Collections.sort()

[collin389]

I have a method that sorts a HashMap by value. It works by turning the values into a list, sorting the list and matching each value on the list with they key in the HashMap. Here it is:

Java Code:

public static <E, A> Map<E, A> sortByValue(HashMap<E, A> map)
         {
         Map<E, A> finalMap = new HashMap<E, A>();
        
         List<E> yourMapKeys = new ArrayList<E>(map.keySet());
         List<A> yourMapValues = new ArrayList<A>(map.values());
         List<A> sortedList = new ArrayList<A>(yourMapValues);
         Collections.sort(sortedList);
         int size = sortedList.size();
         for (int i=0; i<size; i++) {
            finalMap.put(yourMapKeys.get(yourMapValues.indexOf(sortedList.get(i))), sortedList.get(i));
            yourMapKeys.remove(yourMapValues.indexOf(sortedList.get(i)));
            yourMapValues.remove(yourMapValues.indexOf(sortedList.get(i)));
            }
         return finalMap;
         }

The problem is that i get a compiler error:
cannot find symbol
symbol : method sort(java.util.List<Integer>)
location: class java.util.Collections
Collections.sort(sortedList);


What is wrong? the API says Collections supports sort(List<T> list) so why the error?

[r035198x]

Are you sure you don't get

Bound mismatch: The generic method sort(List<T>) of type Collections is not applicable for the arguments (List<A>). The inferred type A is not a valid substitute for the bounded parameter <T extends Comparable<? super T>> instead? Because that is what I get which should help you understand why it's not allowed.

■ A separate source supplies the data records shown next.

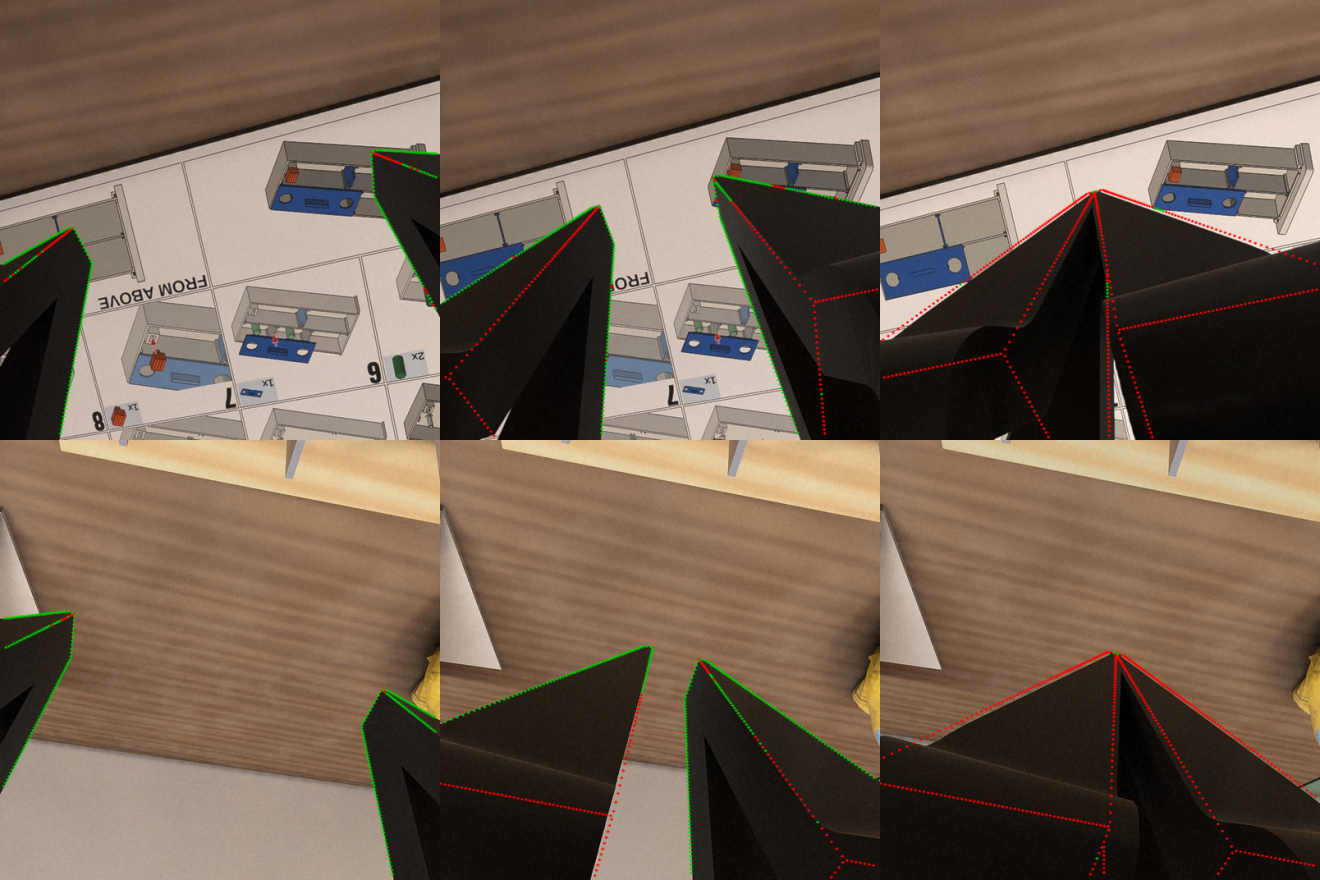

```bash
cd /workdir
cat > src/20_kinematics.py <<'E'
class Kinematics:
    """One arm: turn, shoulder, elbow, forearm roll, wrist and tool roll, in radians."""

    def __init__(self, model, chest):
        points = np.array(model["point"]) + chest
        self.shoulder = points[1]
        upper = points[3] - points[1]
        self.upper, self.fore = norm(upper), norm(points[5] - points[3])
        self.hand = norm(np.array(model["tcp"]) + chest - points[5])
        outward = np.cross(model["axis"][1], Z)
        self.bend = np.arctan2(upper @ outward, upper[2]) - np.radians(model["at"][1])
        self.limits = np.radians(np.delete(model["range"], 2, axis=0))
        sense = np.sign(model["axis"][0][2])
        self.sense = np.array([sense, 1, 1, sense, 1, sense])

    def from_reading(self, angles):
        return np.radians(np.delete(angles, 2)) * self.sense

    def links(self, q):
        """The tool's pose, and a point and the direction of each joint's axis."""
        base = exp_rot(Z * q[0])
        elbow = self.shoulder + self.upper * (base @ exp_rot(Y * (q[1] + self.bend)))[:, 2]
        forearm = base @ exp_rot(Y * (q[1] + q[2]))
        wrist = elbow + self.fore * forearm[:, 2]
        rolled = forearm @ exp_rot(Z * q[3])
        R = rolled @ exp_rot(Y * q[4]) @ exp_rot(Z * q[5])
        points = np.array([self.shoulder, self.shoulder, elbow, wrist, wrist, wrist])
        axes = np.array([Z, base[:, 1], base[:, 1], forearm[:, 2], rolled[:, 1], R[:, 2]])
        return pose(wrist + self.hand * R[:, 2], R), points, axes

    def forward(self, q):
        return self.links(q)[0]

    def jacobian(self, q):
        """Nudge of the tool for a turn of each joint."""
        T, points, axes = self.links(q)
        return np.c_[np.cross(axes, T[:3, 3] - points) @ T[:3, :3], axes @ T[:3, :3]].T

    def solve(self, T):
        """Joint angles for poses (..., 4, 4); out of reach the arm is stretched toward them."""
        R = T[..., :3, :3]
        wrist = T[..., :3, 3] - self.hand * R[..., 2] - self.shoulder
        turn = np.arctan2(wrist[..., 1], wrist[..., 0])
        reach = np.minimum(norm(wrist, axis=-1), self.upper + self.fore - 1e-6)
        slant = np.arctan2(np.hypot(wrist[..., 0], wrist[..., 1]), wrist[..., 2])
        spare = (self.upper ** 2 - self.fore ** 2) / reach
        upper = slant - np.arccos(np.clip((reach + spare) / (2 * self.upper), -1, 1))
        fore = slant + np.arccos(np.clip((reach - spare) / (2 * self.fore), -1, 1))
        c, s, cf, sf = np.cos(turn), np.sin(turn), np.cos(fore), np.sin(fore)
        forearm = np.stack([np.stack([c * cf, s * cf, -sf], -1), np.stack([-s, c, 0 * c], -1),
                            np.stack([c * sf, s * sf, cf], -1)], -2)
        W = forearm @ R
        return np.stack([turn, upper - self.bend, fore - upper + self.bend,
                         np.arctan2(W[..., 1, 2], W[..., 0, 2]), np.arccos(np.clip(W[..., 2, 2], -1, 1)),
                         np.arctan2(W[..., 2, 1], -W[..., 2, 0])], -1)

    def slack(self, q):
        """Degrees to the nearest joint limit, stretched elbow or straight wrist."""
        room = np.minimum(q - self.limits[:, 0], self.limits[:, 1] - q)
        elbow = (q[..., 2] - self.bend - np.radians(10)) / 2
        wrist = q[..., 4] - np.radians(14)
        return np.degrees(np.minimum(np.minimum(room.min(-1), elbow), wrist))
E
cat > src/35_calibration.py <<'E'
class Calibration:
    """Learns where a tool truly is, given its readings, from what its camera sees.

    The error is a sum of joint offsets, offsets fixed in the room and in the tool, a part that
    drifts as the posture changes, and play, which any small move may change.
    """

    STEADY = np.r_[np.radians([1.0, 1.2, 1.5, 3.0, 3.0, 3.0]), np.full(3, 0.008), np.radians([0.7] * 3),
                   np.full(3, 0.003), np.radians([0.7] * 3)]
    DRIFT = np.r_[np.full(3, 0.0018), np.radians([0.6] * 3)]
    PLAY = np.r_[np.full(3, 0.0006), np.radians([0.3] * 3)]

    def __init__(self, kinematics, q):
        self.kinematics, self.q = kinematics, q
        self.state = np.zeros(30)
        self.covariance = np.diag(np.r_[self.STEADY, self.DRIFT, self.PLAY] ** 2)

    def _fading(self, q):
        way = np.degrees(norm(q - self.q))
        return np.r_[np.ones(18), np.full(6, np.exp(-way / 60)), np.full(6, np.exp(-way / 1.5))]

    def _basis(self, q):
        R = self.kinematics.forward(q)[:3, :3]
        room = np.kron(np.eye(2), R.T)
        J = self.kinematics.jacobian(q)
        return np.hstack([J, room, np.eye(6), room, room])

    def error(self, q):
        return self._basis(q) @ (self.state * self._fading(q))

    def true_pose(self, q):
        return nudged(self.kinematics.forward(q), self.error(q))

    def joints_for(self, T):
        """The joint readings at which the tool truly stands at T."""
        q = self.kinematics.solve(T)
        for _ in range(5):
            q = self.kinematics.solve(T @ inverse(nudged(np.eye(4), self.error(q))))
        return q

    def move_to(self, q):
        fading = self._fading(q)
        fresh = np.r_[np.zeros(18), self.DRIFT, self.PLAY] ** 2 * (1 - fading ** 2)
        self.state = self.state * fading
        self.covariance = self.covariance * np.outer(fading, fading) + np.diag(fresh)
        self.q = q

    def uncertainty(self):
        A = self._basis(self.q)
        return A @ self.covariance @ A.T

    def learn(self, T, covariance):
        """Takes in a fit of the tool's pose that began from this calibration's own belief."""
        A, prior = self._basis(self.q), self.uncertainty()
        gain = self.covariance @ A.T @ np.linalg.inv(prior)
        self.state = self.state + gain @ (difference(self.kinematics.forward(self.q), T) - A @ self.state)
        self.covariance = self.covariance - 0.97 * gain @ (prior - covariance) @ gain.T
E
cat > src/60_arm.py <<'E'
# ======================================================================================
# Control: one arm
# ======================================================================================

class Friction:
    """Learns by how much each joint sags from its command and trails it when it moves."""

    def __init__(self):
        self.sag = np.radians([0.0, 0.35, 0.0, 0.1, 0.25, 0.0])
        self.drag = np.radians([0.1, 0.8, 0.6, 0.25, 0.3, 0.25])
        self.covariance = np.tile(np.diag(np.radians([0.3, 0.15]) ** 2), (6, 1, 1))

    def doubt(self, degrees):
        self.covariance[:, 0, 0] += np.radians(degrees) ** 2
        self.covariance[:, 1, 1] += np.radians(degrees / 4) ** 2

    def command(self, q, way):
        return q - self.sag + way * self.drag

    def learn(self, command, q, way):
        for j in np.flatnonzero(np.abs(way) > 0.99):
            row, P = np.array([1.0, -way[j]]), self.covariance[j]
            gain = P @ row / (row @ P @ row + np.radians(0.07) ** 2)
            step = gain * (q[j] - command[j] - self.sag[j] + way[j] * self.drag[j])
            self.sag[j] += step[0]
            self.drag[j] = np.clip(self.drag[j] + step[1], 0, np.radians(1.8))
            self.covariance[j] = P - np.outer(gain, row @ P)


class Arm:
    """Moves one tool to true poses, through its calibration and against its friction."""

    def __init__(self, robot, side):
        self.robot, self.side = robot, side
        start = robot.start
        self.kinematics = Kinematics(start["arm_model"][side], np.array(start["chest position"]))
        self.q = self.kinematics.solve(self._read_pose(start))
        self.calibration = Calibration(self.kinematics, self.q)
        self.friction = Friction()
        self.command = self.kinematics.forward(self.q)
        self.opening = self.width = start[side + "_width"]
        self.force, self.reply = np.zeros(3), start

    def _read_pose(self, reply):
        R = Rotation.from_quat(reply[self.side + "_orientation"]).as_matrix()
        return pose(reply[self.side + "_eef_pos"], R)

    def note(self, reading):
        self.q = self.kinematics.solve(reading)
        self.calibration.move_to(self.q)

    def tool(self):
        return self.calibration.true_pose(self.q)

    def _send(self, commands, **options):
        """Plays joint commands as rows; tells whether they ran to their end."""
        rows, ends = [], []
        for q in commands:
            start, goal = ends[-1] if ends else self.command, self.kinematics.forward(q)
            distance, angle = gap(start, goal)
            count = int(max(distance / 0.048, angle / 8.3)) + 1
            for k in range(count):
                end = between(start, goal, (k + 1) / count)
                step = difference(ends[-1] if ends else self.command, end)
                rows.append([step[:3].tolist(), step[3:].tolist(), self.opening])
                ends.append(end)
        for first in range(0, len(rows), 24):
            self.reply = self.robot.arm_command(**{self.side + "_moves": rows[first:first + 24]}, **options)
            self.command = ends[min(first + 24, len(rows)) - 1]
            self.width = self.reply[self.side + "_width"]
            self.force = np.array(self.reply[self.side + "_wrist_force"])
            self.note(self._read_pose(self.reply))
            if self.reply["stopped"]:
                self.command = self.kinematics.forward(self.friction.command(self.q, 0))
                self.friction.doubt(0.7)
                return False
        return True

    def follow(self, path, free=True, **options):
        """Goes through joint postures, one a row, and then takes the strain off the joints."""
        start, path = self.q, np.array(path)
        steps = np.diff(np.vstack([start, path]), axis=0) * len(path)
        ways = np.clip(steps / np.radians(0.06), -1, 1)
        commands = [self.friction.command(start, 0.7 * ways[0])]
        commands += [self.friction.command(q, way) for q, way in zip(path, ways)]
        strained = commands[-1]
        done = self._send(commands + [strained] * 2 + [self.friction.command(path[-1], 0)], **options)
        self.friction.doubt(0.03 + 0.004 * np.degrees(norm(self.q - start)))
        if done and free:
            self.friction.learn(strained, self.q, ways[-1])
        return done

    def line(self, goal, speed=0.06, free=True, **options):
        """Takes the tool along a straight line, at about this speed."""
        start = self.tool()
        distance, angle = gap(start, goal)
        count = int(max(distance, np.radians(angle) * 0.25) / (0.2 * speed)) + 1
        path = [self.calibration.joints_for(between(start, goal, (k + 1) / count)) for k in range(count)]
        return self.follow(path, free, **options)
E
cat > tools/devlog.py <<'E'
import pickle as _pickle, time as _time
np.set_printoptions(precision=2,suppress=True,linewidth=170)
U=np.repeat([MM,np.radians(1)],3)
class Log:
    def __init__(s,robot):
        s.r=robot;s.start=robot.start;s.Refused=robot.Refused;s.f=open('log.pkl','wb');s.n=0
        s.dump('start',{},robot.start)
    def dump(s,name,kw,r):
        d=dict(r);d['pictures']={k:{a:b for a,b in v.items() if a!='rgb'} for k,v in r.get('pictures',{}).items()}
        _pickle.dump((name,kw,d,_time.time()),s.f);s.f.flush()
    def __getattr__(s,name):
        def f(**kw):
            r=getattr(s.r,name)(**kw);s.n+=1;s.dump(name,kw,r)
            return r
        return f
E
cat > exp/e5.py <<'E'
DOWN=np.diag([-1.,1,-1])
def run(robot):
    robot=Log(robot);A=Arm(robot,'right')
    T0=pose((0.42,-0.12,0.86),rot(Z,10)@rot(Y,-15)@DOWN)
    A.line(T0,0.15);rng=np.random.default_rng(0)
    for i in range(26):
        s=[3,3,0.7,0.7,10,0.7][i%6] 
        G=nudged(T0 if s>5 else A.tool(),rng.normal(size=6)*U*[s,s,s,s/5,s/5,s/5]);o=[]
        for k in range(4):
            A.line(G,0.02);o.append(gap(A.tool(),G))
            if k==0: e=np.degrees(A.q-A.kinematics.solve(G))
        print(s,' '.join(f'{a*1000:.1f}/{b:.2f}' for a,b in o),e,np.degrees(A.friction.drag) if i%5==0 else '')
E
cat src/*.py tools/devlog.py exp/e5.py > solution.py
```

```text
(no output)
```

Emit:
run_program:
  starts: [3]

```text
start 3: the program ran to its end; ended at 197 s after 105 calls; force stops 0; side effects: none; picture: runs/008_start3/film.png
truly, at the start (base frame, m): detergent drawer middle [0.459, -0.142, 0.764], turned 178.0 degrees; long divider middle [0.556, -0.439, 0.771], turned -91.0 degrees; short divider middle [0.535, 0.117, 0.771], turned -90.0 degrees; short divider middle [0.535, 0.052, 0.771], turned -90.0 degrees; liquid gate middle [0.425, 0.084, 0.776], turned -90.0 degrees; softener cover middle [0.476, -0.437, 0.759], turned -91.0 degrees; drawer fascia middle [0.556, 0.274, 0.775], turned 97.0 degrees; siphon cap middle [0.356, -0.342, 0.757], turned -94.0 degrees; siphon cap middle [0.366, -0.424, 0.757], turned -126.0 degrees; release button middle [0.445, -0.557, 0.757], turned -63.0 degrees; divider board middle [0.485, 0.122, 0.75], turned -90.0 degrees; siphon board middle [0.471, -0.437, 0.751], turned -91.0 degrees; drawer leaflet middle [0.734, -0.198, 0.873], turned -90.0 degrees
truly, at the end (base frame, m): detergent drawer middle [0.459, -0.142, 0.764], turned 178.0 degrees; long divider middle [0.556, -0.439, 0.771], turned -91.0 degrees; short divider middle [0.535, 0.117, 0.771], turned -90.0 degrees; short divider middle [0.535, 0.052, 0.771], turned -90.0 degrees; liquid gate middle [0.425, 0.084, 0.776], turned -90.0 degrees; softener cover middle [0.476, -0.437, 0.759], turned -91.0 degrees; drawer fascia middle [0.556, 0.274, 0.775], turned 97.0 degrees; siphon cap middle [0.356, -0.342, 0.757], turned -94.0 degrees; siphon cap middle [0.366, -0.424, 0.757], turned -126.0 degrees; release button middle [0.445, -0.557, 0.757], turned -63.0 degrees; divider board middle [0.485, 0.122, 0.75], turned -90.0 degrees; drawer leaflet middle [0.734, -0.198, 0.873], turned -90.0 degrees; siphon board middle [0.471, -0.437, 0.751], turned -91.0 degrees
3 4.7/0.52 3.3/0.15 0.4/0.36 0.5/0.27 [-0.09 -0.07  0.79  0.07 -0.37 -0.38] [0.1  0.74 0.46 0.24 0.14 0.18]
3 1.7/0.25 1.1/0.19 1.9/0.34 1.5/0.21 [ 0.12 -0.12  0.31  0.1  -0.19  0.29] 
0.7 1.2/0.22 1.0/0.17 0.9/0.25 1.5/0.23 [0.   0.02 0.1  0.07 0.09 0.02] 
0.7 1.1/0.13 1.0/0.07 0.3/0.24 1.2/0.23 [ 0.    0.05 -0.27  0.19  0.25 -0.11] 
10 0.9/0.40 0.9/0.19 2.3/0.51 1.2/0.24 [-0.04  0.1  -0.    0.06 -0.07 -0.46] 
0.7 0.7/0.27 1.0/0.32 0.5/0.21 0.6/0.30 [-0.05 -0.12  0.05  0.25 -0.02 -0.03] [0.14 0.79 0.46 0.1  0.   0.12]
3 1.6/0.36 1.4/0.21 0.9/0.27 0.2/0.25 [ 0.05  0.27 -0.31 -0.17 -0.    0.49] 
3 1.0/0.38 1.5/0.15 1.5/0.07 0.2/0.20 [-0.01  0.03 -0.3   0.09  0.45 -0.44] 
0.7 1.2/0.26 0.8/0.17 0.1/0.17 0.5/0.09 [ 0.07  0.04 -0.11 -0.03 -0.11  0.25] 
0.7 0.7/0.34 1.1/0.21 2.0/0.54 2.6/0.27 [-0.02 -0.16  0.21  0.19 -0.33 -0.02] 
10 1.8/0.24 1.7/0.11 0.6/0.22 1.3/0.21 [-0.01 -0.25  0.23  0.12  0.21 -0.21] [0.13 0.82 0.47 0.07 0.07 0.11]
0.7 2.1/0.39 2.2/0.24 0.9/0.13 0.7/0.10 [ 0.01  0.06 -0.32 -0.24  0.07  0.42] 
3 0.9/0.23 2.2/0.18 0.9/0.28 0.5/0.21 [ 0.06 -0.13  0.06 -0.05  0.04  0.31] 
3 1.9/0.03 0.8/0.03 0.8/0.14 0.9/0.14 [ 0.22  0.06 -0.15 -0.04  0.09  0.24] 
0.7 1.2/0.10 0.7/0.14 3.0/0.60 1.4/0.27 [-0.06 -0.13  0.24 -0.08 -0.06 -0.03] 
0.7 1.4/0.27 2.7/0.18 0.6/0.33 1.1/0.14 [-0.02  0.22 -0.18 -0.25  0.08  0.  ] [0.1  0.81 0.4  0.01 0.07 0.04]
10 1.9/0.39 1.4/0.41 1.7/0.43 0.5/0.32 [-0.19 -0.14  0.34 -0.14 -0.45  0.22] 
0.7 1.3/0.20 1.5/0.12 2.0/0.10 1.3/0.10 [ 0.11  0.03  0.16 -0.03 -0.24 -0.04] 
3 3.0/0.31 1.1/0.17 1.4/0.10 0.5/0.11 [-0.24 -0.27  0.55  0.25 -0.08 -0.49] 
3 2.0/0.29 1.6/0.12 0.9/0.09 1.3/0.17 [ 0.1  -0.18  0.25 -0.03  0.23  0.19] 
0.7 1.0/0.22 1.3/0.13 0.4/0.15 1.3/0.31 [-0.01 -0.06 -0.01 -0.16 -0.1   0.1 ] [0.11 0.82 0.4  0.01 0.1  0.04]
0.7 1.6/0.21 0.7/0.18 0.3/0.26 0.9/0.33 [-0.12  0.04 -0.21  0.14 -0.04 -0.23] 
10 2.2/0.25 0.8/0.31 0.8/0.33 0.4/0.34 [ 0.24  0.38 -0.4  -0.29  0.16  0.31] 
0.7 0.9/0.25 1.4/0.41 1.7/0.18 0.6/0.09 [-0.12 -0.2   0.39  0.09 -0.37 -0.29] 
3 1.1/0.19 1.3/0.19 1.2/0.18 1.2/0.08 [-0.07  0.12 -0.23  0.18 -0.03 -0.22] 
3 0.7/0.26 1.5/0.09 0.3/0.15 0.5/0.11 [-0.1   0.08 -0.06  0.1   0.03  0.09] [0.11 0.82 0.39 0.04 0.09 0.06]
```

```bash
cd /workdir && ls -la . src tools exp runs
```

P.S Why not use a TreeMap?

[collin389]

Because I thought a TreeMap sorted by key. Anyway, when I make a List<Integer> and sort it it works. If I know that the values will always be integers is there a way to make it so A = Integer and E is dynamic?

[r035198x]

Better read the reply I posted again. T is clearly described as

"T extends Comparable<? super T>".

Otherwise, how is the method going to be able to sort objects which cannot be compared?

[collin389]

Integers can be compared...

[r035198x]

Integers can be compared...

But your list is a List<A>. The compiler can't verify that all As passed to the method are going to be comparable. Remember the check is happening at compile time not at run time. For the method to always work correctly, make your A according to the required specification. i.e make your method signature as

Java Code:

public static <E, A extends Comparable<? super A>> Map<E, A> sortByValue(HashMap<E, A> map) {

That way, the method guards against wrong types because no one can call it passing a non-comparable A.

[collin389]

Thanks very much. Also, I meant how could i make the value of the map an Integer (so it would be comparable, plus thats all I need) but the key could be anything <A>

[r035198x]

Sorting the values does seem a bit odd to me. Are you sure your design is correct (i.e should you perhaps use your keys as values and vice versa instead?).

What's the point of sorting the values in a mapping when you can only get the values through the keys?

[collin389]

I want to sort the Integers, but they can be repeating and map doesn't support repeating keys.

[r035198x]

Like I said, I don't really see the reason why you are sorting the values. Maybe I'm not understanding your reasons. Good luck with the rest of it.

[collin389]

Well.... Quote from Sun:"This class makes no guarantees as to the order of the map; in particular, it does not guarantee that the order will remain constant over time."
lol figured that out the hard way.
Oh well, I decided I just needed the keys so I turned those into and array and returned that(for a different function that this whole sort thing is for the example method is pretty useless).

[r035198x]

... and if you want the keys to be always sorted then use the TreeMap.